Coronavirus: 1 milione di dollari da George Clooney e Amal (anche alla Lombardia) - Roba da Donne

Coronavirus: 1 milione di dollari da George Clooney e Amal (anche alla Lombardia)

George Clooney e sua moglie Amal hanno donato un milione di euro in beneficenza e una parte dei soldi è arrivata anche alla Regione Lombardia.

Nel pieno dell’emergenza coronavirus sono molti i VIP, in tutto il mondo, che stanno facendo beneficenza. Alla lista, alcuni giorni fa, si sono aggiunti George Clooney e Amal Ramzi Alamuddin.

I grandi marchi dell’alta moda nelle scorse settimane avevano effettuato donazioni monetarie e materiali. Alcuni calciatori e sportivi ben pagati si erano mostrati generosi e avevano a loro volta donato cifre importanti.

Fedez e Chiara Ferragni, come molti ricorderanno, hanno fatto partire una raccolta fondi per creare dei posti letto in terapia intensiva.

Con leggero ritardo è arrivato anche il gesto generoso di George e Amal. La notizia è stata riportata in anteprima da Deadline, sito statunitense che segue da vicino le vicende dei VIP di Hollywood.

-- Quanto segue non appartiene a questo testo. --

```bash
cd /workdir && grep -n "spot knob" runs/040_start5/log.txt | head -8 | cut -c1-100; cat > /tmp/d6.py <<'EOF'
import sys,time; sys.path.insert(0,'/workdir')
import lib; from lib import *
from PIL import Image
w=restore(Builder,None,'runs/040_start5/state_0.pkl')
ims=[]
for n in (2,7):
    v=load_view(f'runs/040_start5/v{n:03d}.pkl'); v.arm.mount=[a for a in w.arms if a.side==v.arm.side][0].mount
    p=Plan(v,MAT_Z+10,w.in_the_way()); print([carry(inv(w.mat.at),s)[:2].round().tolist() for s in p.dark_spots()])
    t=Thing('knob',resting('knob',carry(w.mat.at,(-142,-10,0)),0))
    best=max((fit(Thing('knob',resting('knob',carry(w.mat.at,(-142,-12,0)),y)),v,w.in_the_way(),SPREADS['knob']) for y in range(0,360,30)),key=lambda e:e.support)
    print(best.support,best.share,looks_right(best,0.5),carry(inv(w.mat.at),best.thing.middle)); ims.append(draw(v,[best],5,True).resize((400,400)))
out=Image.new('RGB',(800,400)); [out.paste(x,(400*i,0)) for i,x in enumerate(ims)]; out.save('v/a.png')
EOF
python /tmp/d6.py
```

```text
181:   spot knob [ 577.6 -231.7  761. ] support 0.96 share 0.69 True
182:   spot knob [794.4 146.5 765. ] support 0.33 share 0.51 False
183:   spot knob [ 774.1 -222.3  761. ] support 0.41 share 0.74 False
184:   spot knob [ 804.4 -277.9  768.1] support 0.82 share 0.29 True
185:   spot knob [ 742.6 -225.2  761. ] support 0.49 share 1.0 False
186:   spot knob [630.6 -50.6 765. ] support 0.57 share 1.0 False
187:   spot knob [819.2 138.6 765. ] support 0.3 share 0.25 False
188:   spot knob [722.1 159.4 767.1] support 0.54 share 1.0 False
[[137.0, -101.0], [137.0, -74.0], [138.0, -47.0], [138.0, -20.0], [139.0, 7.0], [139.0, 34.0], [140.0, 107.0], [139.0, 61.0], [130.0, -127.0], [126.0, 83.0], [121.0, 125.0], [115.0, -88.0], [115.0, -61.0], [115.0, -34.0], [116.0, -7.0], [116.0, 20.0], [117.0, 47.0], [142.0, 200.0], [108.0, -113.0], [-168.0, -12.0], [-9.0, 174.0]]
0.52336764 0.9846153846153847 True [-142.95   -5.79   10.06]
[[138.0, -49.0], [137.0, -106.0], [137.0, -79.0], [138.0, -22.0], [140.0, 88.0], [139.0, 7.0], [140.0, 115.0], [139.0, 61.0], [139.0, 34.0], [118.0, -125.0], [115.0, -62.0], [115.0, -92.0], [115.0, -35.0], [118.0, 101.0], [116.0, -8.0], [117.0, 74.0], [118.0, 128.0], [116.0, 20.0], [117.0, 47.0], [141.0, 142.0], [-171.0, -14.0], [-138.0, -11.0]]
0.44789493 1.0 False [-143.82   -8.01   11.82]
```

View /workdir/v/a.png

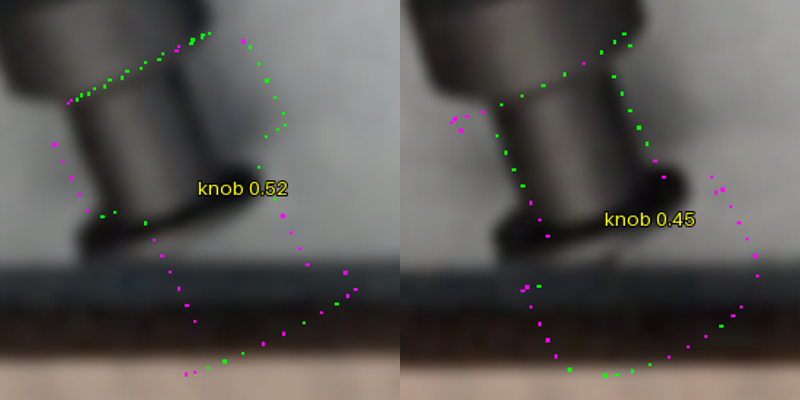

La cifra dei coniugi Clooney è stata ripartita in diverse operazioni. Assegni di 250mila euro sono giunti rispettivamente alla Motion Picture and Television; al fondo del sindacatori attori Sag-Aftra e al Los Angeles Mayors Fund. Altri 300mila euro sono stati ripartiti tra il Lebanese Food Bank, l’NHS (il sistema sanitario inglese) e la Regione Lombardia.

Amal Ramzi Alamuddin è nata nel 1978 in Libano, quando aveva due anni la sua famiglia si è trasferita in Inghilterra, nazione alla quale è, per forza di cose, affezionata. Di professione fa l’avvocata ed è diventata famosa per aver difeso in sede giudiziaria il fondatore di Wikileaks Julian Assange.

Suo marito è invece da lungo tempo un amante dell’Italia e in particolare della zona del Lago di Como. Clooney possiede una casa proprio sulle rive del lago, la “Villa Oleandra di Laglio”.

La coppia si è aggiunta ai tanti personaggi famosi (e non) che hanno dato un contributo economico alle associazioni che si occupano di curare le persone affette dal coronavirus e/o coloro che in questa fase difficile non riescono a coprire tutte le spese.